На первом этаже, в сумерках гостиной, еще закрытой портьерами от Стейт-стрит, в кресле под портретом Вашингтона дремал подросток; он услышал скрип деревянных ступеней.
— Меня зовут Чарлз, сэр! — бросился он ко мне. — Ваше имя в почтовом списке; я сам набирал его ночью.
Передо мной стоял типографский юнец, худощавый и вежливый.
— Список печатается в газете, но я полагал, что вам лучше узнать об этом первым. О нет, сэр! — оскорбился он, заметив, что я опускаю руку в карман за чаевыми центами.
Я протянул ему руку, он пожал ее сухими, горячими пальцами.
— Я думаю, вы не богаты, сэр. — Желтоватое, лисье, с узким подбородком и живыми, ищущими глазами, лицо Чарлза покраснело от смущения. — Здесь — дешевый пансион. Мистер Медилл писал в газете, что вы тратите свои деньги на жалованье неграм? Но негров так много…
— Теперь негры вступают в свои, черные полки.
— Хорошо ли это, сэр? — спросил он серьезно.
— Так повелось: ведь и у тебя нет черного приятеля?
— Я еще не встретил такого юношу: ни черного, ни белого.

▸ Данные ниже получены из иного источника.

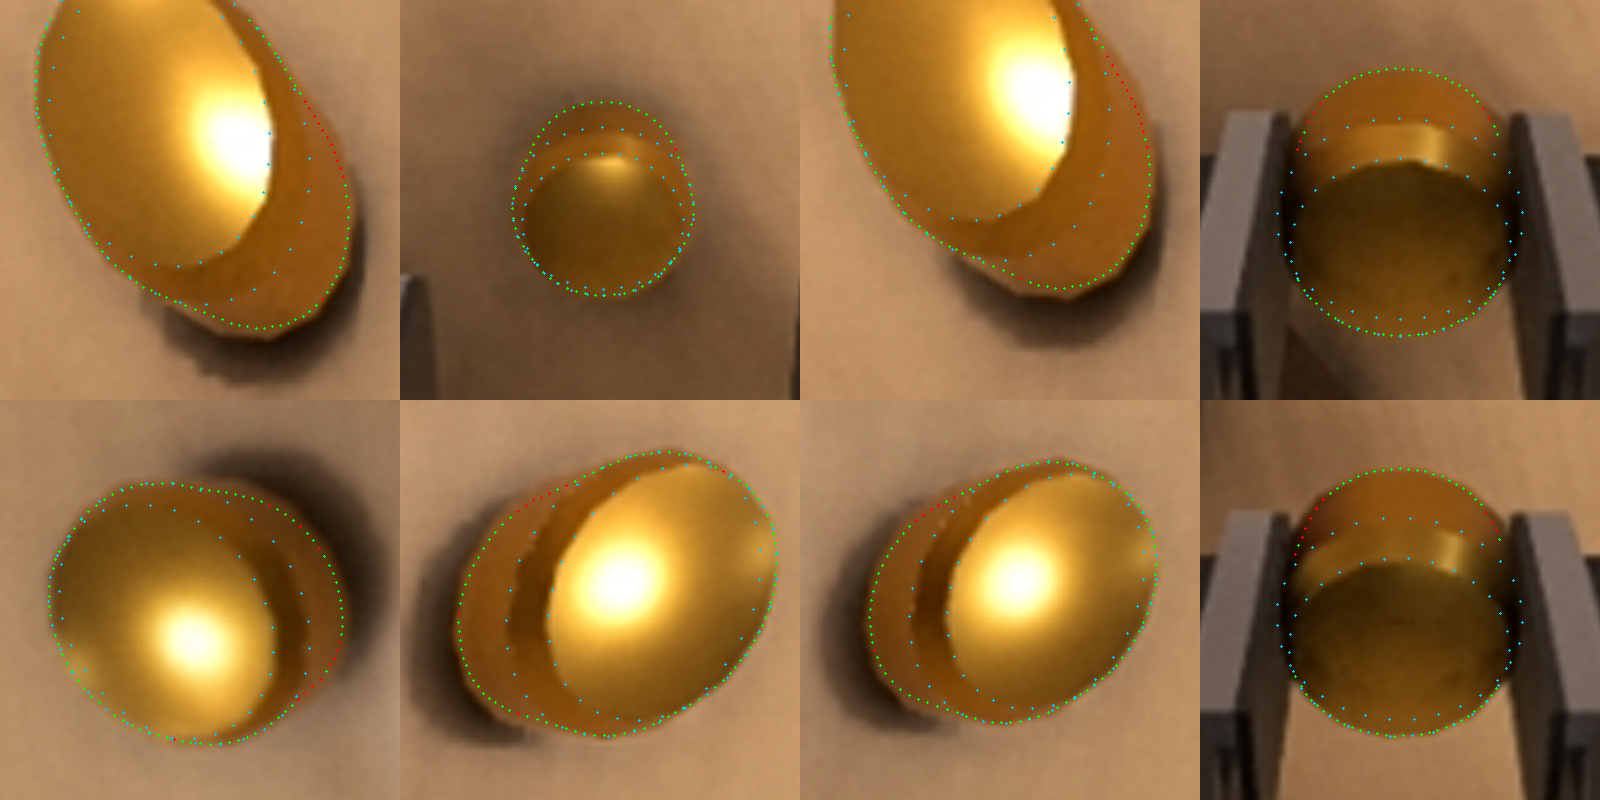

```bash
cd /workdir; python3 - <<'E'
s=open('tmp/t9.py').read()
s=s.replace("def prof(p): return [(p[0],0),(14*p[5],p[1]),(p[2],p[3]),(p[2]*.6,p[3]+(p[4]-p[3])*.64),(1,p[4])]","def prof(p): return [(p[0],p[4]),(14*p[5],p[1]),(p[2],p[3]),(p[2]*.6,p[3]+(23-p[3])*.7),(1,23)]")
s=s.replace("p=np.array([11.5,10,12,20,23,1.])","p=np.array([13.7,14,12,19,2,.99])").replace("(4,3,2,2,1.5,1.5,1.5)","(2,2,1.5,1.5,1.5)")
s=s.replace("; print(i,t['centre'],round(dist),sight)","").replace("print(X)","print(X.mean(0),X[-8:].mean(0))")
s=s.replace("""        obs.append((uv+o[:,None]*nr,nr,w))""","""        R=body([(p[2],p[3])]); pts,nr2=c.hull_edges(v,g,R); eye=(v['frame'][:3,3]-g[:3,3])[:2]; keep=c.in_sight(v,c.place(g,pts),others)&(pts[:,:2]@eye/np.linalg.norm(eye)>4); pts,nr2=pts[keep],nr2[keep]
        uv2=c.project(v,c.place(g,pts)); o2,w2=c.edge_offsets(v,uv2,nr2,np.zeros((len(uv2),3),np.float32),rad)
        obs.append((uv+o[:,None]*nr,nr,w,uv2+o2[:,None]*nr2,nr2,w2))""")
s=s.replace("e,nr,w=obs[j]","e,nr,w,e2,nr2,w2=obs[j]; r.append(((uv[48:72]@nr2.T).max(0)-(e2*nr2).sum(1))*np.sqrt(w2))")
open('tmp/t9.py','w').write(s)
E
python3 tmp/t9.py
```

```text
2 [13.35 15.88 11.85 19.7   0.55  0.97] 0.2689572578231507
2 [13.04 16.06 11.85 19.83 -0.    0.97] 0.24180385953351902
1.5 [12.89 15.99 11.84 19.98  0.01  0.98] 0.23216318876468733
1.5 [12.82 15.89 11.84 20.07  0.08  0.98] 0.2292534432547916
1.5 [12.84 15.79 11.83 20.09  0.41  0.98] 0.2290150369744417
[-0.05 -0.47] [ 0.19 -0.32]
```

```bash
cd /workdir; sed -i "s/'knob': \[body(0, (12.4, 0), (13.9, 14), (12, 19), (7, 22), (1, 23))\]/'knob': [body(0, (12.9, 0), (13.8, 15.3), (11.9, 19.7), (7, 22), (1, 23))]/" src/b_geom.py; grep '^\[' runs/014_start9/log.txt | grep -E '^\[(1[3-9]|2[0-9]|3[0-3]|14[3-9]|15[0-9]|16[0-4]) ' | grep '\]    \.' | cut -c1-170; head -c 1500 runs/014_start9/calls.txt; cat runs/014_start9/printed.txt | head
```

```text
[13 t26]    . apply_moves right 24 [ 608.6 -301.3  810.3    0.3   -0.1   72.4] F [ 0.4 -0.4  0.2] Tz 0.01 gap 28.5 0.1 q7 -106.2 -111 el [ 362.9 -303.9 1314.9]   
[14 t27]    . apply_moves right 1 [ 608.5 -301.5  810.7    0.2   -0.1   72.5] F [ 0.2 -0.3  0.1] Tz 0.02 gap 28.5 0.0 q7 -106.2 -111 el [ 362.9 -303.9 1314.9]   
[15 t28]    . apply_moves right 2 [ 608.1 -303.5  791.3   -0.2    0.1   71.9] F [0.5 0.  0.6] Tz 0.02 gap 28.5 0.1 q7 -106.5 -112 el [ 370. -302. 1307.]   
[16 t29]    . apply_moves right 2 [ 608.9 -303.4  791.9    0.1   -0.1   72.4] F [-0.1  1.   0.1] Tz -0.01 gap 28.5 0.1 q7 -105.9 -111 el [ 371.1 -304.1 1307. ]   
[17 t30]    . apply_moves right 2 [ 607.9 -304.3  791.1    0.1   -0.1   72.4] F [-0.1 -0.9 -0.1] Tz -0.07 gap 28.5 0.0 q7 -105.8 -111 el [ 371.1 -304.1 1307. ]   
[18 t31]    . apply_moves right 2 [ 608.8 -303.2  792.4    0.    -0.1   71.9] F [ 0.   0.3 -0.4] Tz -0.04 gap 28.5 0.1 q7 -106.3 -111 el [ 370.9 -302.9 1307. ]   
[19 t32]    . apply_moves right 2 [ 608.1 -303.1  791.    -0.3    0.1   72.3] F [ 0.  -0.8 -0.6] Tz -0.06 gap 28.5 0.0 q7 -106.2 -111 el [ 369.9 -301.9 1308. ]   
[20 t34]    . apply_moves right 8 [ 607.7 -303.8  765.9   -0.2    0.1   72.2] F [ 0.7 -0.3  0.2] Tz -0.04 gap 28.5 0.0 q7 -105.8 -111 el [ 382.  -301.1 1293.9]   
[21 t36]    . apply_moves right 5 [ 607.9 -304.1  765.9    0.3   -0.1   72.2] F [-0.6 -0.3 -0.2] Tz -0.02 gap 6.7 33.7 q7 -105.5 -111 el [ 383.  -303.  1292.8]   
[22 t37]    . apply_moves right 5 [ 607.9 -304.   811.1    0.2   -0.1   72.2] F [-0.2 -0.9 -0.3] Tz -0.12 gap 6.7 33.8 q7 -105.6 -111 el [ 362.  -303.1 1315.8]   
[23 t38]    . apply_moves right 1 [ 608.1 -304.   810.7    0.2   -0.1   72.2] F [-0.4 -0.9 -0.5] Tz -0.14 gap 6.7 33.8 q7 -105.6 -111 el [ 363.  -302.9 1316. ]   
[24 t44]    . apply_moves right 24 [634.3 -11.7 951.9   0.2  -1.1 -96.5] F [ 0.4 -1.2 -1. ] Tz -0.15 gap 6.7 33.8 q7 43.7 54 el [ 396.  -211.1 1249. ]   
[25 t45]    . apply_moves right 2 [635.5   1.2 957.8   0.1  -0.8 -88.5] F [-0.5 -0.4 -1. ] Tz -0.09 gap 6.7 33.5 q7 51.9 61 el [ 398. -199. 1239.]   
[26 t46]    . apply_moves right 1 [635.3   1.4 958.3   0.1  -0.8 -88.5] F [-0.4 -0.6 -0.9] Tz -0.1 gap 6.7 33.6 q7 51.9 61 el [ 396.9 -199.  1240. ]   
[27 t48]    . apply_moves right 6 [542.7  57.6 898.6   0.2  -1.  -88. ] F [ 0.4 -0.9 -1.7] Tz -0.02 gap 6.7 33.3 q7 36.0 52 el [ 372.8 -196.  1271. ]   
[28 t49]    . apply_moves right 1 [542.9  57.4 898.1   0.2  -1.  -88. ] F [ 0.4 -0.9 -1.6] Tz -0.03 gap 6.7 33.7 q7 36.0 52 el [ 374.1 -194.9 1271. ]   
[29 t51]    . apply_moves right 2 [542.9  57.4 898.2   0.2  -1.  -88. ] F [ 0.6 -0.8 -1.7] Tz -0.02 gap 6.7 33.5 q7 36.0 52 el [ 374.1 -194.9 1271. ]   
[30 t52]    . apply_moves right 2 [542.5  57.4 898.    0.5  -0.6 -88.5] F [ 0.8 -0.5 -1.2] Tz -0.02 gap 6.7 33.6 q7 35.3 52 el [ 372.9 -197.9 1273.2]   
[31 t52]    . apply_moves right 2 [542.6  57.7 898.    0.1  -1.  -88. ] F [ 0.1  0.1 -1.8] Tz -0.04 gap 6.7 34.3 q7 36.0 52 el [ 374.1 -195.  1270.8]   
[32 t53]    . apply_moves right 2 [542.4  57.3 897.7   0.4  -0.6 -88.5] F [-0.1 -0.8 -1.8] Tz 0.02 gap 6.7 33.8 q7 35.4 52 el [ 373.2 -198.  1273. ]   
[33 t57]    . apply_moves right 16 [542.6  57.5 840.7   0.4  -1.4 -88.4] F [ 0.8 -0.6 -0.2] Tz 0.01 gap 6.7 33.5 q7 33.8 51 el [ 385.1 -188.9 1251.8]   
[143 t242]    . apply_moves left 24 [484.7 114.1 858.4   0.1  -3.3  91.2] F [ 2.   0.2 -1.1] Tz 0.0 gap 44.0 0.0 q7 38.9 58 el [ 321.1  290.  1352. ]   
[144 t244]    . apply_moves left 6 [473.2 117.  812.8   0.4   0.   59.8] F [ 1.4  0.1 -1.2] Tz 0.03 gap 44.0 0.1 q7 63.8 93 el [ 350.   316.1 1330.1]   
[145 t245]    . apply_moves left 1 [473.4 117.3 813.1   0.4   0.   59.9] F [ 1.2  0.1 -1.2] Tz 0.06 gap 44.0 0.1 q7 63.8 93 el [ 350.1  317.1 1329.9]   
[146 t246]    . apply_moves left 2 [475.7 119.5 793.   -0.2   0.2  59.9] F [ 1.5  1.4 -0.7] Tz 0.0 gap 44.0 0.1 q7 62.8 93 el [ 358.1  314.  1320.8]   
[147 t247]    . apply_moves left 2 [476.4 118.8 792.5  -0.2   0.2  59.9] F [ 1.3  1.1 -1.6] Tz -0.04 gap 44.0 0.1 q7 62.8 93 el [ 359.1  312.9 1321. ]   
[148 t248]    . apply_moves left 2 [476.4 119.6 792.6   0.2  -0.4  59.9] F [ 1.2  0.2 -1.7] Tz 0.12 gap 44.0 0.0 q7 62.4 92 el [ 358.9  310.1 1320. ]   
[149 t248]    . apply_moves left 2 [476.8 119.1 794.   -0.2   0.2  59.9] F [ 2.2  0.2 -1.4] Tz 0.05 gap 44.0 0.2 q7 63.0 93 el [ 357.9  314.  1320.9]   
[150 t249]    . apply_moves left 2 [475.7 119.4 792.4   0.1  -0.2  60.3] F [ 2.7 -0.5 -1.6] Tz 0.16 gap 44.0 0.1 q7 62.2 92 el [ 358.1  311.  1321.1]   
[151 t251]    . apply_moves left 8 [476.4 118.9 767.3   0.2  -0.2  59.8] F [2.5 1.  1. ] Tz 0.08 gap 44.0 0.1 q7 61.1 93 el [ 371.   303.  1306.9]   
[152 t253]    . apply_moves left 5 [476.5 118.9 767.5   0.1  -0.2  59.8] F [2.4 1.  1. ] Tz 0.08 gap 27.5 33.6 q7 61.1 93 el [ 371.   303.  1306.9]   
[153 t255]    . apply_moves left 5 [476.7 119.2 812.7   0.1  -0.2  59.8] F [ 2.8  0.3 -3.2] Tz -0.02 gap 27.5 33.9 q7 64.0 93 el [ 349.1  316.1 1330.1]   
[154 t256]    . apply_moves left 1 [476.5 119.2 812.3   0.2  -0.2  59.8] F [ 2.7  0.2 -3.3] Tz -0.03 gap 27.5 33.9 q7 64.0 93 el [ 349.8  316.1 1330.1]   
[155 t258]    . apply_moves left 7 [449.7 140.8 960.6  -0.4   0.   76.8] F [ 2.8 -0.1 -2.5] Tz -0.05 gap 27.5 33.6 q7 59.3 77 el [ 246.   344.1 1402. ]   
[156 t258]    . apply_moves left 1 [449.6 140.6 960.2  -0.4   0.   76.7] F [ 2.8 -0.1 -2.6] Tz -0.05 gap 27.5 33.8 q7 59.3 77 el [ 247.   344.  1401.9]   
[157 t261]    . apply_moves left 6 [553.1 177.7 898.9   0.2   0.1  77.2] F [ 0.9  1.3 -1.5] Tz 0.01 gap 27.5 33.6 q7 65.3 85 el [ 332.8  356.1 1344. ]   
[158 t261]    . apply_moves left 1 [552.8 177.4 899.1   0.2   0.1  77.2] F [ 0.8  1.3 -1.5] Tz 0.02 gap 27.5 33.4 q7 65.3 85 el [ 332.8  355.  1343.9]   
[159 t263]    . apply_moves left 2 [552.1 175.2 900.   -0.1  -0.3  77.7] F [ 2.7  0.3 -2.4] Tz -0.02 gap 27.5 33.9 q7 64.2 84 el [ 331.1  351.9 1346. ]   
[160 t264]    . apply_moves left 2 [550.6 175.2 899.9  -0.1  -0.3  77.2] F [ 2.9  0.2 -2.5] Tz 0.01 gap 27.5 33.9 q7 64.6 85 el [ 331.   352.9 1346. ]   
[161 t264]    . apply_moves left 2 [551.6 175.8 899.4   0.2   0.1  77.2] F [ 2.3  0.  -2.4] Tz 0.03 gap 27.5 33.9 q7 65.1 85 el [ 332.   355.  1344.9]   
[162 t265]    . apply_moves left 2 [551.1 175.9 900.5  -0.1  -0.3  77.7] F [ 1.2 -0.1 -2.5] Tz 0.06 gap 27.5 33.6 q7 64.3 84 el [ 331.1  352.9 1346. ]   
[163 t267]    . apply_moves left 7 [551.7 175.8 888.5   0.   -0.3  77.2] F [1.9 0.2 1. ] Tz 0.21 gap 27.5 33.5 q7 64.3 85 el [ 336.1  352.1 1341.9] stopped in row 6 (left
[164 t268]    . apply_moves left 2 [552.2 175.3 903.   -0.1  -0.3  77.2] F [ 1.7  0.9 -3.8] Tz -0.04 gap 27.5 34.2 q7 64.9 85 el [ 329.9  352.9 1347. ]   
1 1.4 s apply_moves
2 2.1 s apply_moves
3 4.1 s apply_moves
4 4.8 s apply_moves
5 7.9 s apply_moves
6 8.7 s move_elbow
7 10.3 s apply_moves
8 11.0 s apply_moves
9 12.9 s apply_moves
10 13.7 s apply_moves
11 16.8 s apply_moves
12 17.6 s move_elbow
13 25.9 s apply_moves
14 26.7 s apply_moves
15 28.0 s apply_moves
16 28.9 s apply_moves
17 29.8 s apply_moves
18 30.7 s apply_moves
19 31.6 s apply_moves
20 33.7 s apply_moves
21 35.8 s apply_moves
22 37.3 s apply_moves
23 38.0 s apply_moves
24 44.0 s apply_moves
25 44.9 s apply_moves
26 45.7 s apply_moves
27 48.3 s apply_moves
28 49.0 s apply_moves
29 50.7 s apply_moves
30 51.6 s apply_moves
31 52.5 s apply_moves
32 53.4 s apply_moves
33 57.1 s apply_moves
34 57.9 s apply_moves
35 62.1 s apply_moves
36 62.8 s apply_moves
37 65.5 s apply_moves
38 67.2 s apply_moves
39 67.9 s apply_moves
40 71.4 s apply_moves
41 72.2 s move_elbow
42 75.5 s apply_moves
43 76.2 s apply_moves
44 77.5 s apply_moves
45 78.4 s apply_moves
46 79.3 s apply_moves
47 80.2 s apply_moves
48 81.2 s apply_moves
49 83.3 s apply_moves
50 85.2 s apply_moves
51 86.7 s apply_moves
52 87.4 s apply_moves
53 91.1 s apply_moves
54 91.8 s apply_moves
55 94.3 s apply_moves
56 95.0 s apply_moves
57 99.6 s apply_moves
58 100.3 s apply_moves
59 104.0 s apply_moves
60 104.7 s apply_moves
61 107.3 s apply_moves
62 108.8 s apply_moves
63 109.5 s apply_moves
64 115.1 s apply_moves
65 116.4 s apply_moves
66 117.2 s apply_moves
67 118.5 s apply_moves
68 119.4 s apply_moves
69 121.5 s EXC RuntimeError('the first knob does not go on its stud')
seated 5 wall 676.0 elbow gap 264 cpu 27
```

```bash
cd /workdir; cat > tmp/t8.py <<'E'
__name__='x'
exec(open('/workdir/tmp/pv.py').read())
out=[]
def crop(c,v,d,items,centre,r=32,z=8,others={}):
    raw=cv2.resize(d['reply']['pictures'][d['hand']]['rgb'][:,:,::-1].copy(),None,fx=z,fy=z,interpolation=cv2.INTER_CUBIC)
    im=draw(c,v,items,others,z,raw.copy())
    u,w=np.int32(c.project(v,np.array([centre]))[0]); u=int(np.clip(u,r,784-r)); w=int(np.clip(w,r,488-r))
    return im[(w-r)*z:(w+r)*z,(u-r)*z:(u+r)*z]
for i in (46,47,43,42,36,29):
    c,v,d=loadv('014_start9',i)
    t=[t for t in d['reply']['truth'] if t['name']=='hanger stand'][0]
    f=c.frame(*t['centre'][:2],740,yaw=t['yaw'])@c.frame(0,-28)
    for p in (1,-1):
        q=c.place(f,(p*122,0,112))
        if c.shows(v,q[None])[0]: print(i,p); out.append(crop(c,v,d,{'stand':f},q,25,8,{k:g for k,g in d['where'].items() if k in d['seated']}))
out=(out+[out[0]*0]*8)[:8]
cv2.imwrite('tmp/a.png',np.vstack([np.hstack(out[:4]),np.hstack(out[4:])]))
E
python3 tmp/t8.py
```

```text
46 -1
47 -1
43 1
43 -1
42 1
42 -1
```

— Ты и не искал его среди черных.
— Я подумаю над вашими словами, сэр.
Мы миновали кирпичное здание концертного зала и свернули на Рэндолф-стрит. Чарлз молча поспевал за мной; я с первой встречи запомнил его: острые коленки, узкие, со сбитыми носками башмаки, частый шаг и впалую грудь, за которой билось доброе, торопливое сердце.
— Я был бы неплохим солдатом, — сказал он после некоторого молчания. — Но мне нельзя спать на сырой земле, а солдату без этого не обойтись.
— Приходится: и на сырой земле, и в болоте, и в снегу.
— А если в кавалерию?
— Наступает ночь — и тот же кавалерист на земле: завернется в одеяло и спит.
— Мне и в одеяле нельзя, если погаснет костер, — сказал он осторожно, чтобы не попасть впросак. — Костры жечь можно?
— Иной раз нельзя, опасно.
— Вот видите, сэр! А я вина не пью, мне не согреться.
— Ты из квакеров, Чарлз?
— Мы — католики, но отец злоупотреблял вином. А я, сэр… я хочу стать сенатором! Сначала адвокатом, как Линкольн…
Я положил руку на худое плечо, он был напряжен, трепетен, как глупый олененок.
— Хитрец! Хочешь забраться в президентское кресло?!
— Это было бы слишком, сэр. Хотя я тоже родился в Кентукки, а живу в Иллинойсе!
Я расхохотался; он отвлекал меня от тревожных мыслей. Атлант
В три заморские адреса написали мы о перемене жизни, покидая лагерь Лонг, — князю Львову, ко мне в Новочеркасск и Герцену в Лондон. А что, как письмо от Герцена, и не письмо, а пакет и в нем — книга, отпечатанная в Европе, книга Надин, ею рожденная мысль, и лица, лица, живые лица, и она — мать, счастливая роженица, пустившая по белу свету типографских детей! Увы, на ладонь лег не пакет; тонкое, в один листок, письмо из Петербурга, известие о смерти отставного полковника князя Львова. Писал флигель-адъютант, с укором между холодных строк сообщал о смерти и отпевании, о скромных похоронах забытого всеми ветерана
и о деньгах, оставленных покойным, о сумме, близкой к двадцати тысячам рублей, которые он готов хлопотать для Надин у благородного, великодушного, умеющего прощать правительства, у самого императора, несмотря на обиду, нанесенную двору полковником Турчаниновым. Еще он извещал нас о своей близкой поездке в Берлин и Вену, уже не с концертами, «которых всегда так ждала Европа» («стар стал, рука не тверда, впрочем, тверда, публика приняла бы, но художник сам ведает свой предел…»), а для встреч с просвещенными людьми Европы, «дабы самому увидеть восхищение мира сегодняшней свободной Россией». Нам с Надин назначался укор, правительству и венценосцу — совершеннейшая преданность и преклонение колен, чтобы у почтового цензора не родилось и мимолетной мысли, что флигель-адъютант назначает нам рандеву в Берлине или Вене.